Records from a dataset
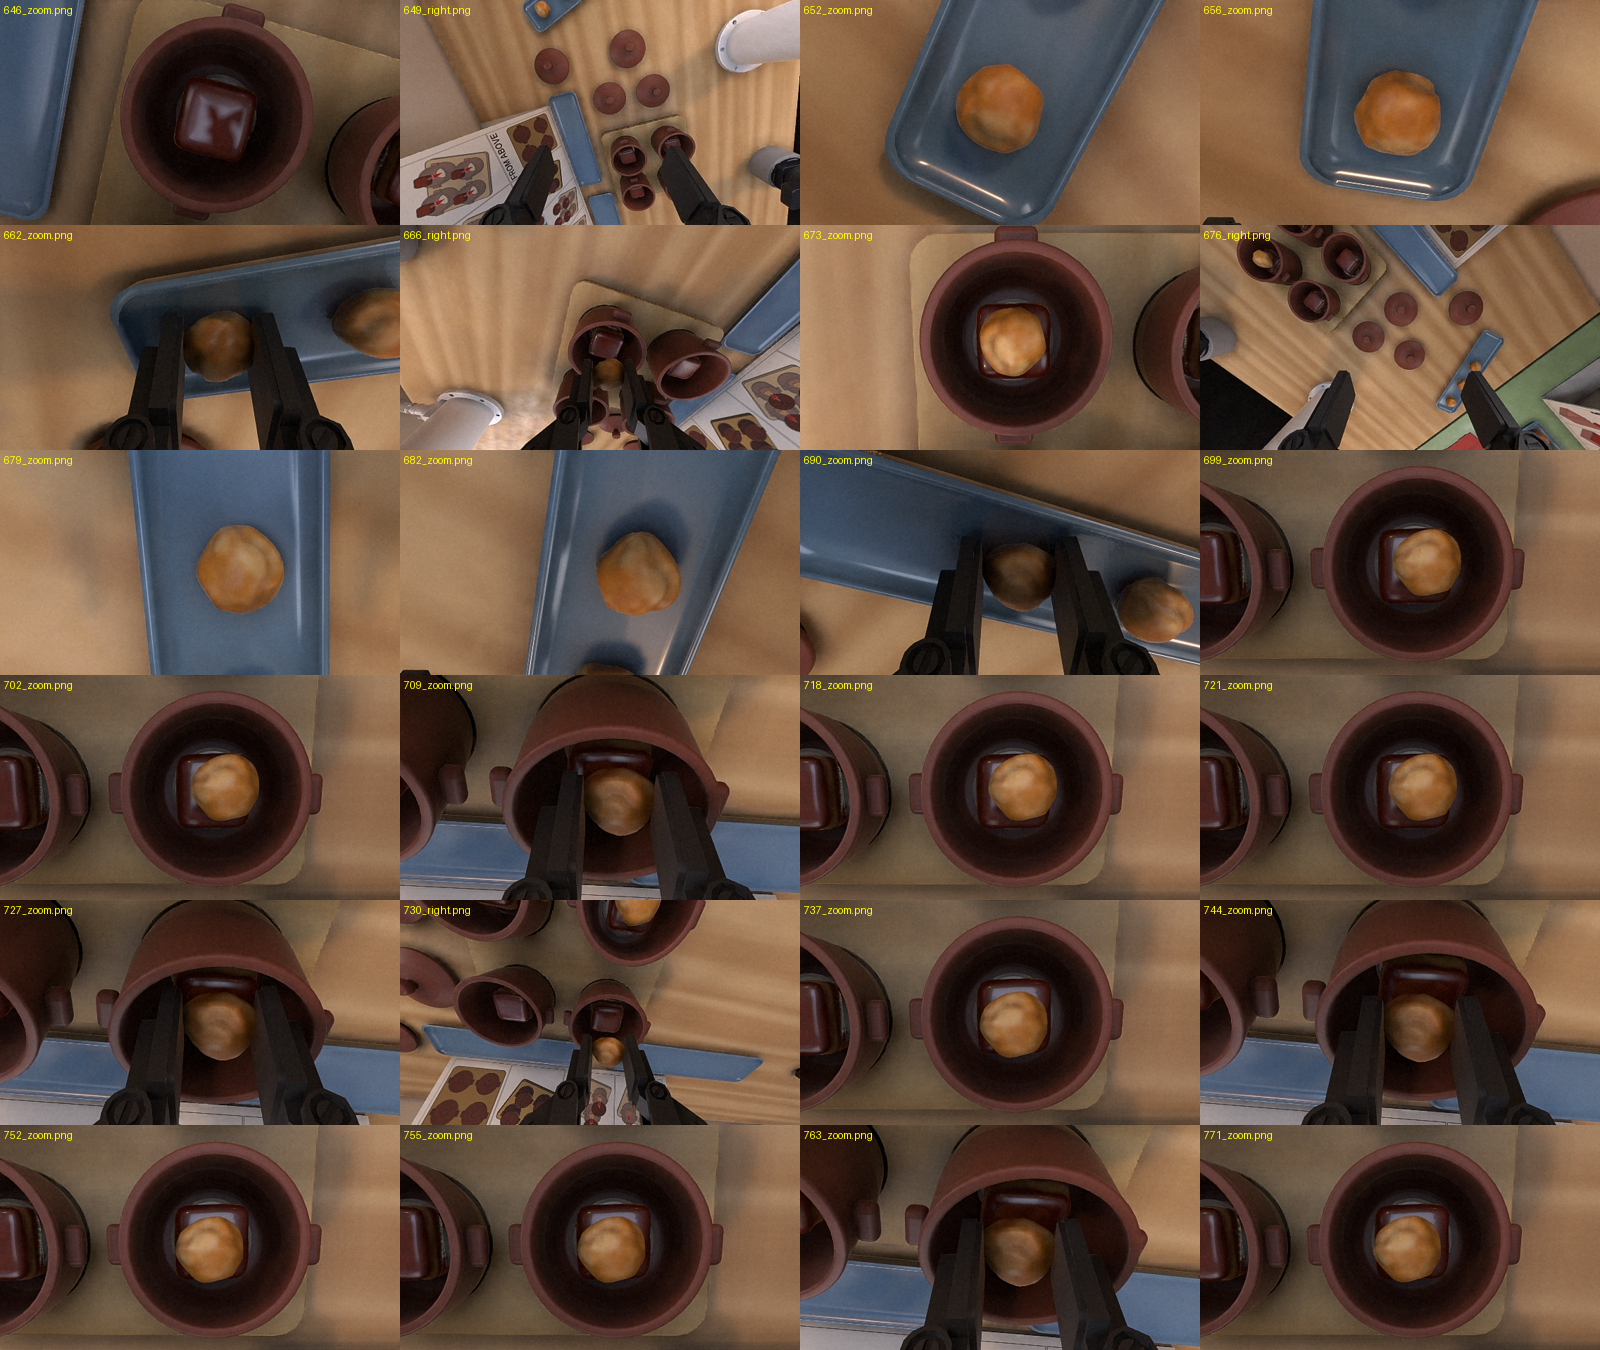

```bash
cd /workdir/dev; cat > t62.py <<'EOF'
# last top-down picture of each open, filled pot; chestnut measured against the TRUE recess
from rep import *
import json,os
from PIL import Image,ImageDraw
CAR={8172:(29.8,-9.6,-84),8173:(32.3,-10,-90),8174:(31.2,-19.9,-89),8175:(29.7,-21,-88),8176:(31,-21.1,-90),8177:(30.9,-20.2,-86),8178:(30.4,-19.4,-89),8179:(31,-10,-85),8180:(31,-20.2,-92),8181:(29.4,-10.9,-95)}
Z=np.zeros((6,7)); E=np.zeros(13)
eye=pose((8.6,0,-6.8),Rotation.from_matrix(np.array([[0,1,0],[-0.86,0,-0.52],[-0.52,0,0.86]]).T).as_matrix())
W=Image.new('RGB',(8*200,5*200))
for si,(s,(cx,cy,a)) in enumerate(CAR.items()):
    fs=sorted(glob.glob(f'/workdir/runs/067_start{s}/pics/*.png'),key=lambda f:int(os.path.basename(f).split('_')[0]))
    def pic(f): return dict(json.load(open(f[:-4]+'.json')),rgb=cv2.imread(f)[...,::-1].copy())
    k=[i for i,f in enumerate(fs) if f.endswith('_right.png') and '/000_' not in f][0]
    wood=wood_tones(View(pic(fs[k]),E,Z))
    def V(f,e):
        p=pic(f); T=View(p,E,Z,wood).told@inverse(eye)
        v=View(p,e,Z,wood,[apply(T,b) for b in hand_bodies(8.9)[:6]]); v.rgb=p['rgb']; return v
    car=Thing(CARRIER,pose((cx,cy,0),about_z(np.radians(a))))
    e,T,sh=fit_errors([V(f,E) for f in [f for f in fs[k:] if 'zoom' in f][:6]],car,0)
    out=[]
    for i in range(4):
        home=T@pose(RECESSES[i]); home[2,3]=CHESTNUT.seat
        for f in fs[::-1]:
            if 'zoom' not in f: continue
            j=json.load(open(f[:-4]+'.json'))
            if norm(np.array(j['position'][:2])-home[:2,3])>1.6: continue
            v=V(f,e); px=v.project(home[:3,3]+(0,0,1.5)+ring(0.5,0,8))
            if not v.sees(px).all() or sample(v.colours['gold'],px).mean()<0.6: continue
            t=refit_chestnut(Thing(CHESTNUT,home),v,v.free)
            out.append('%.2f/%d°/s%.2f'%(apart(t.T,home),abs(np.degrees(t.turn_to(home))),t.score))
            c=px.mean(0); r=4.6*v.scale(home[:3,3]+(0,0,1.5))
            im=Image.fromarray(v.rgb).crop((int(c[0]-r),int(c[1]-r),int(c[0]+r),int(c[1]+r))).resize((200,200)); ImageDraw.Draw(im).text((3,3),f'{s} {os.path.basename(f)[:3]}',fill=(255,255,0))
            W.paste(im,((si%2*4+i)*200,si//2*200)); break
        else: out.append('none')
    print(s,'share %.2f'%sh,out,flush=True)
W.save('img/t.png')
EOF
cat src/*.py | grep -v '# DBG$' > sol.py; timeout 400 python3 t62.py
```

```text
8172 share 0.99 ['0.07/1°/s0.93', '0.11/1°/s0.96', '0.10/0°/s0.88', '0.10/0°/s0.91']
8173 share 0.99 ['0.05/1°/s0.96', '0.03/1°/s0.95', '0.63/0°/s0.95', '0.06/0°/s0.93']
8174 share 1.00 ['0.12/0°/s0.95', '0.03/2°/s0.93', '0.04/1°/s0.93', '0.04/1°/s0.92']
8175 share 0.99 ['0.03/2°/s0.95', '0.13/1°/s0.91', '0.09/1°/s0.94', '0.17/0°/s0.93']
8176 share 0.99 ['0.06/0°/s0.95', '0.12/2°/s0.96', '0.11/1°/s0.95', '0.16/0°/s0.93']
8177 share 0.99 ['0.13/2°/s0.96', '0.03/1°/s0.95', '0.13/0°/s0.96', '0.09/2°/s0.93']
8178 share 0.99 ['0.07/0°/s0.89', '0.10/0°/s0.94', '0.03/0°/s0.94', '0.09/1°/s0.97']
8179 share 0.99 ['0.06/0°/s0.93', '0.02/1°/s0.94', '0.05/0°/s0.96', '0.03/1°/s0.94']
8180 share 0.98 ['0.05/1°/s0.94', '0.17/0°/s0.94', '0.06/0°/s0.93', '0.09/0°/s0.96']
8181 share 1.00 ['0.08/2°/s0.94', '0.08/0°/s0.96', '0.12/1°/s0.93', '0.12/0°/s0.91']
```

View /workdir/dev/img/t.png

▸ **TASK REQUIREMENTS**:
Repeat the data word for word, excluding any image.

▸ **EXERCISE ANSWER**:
```bash
cd /workdir/dev; cat > t62.py <<'EOF'
# last top-down picture of each open, filled pot; chestnut measured against the TRUE recess
from rep import *
import json,os
from PIL import Image,ImageDraw
CAR={8172:(29.8,-9.6,-84),8173:(32.3,-10,-90),8174:(31.2,-19.9,-89),8175:(29.7,-21,-88),8176:(31,-21.1,-90),8177:(30.9,-20.2,-86),8178:(30.4,-19.4,-89),8179:(31,-10,-85),8180:(31,-20.2,-92),8181:(29.4,-10.9,-95)}
Z=np.zeros((6,7)); E=np.zeros(13)
eye=pose((8.6,0,-6.8),Rotation.from_matrix(np.array([[0,1,0],[-0.86,0,-0.52],[-0.52,0,0.86]]).T).as_matrix())
W=Image.new('RGB',(8*200,5*200))
for si,(s,(cx,cy,a)) in enumerate(CAR.items()):
    fs=sorted(glob.glob(f'/workdir/runs/067_start{s}/pics/*.png'),key=lambda f:int(os.path.basename(f).split('_')[0]))
    def pic(f): return dict(json.load(open(f[:-4]+'.json')),rgb=cv2.imread(f)[...,::-1].copy())
    k=[i for i,f in enumerate(fs) if f.endswith('_right.png') and '/000_' not in f][0]
    wood=wood_tones(View(pic(fs[k]),E,Z))
    def V(f,e):
        p=pic(f); T=View(p,E,Z,wood).told@inverse(eye)
        v=View(p,e,Z,wood,[apply(T,b) for b in hand_bodies(8.9)[:6]]); v.rgb=p['rgb']; return v
    car=Thing(CARRIER,pose((cx,cy,0),about_z(np.radians(a))))
    e,T,sh=fit_errors([V(f,E) for f in [f for f in fs[k:] if 'zoom' in f][:6]],car,0)
    out=[]
    for i in range(4):
        home=T@pose(RECESSES[i]); home[2,3]=CHESTNUT.seat
        for f in fs[::-1]:
            if 'zoom' not in f: continue
            j=json.load(open(f[:-4]+'.json'))
            if norm(np.array(j['position'][:2])-home[:2,3])>1.6: continue
            v=V(f,e); px=v.project(home[:3,3]+(0,0,1.5)+ring(0.5,0,8))
            if not v.sees(px).all() or sample(v.colours['gold'],px).mean()<0.6: continue
            t=refit_chestnut(Thing(CHESTNUT,home),v,v.free)
            out.append('%.2f/%d°/s%.2f'%(apart(t.T,home),abs(np.degrees(t.turn_to(home))),t.score))
            c=px.mean(0); r=4.6*v.scale(home[:3,3]+(0,0,1.5))
            im=Image.fromarray(v.rgb).crop((int(c[0]-r),int(c[1]-r),int(c[0]+r),int(c[1]+r))).resize((200,200)); ImageDraw.Draw(im).text((3,3),f'{s} {os.path.basename(f)[:3]}',fill=(255,255,0))
            W.paste(im,((si%2*4+i)*200,si//2*200)); break
        else: out.append('none')
    print(s,'share %.2f'%sh,out,flush=True)
W.save('img/t.png')
EOF
cat src/*.py | grep -v '# DBG$' > sol.py; timeout 400 python3 t62.py
```

```text
8172 share 0.99 ['0.07/1°/s0.93', '0.11/1°/s0.96', '0.10/0°/s0.88', '0.10/0°/s0.91']
8173 share 0.99 ['0.05/1°/s0.96', '0.03/1°/s0.95', '0.63/0°/s0.95', '0.06/0°/s0.93']
8174 share 1.00 ['0.12/0°/s0.95', '0.03/2°/s0.93', '0.04/1°/s0.93', '0.04/1°/s0.92']
8175 share 0.99 ['0.03/2°/s0.95', '0.13/1°/s0.91', '0.09/1°/s0.94', '0.17/0°/s0.93']
8176 share 0.99 ['0.06/0°/s0.95', '0.12/2°/s0.96', '0.11/1°/s0.95', '0.16/0°/s0.93']
8177 share 0.99 ['0.13/2°/s0.96', '0.03/1°/s0.95', '0.13/0°/s0.96', '0.09/2°/s0.93']
8178 share 0.99 ['0.07/0°/s0.89', '0.10/0°/s0.94', '0.03/0°/s0.94', '0.09/1°/s0.97']
8179 share 0.99 ['0.06/0°/s0.93', '0.02/1°/s0.94', '0.05/0°/s0.96', '0.03/1°/s0.94']
8180 share 0.98 ['0.05/1°/s0.94', '0.17/0°/s0.94', '0.06/0°/s0.93', '0.09/0°/s0.96']
8181 share 1.00 ['0.08/2°/s0.94', '0.08/0°/s0.96', '0.12/1°/s0.93', '0.12/0°/s0.91']
```

View /workdir/dev/img/t.png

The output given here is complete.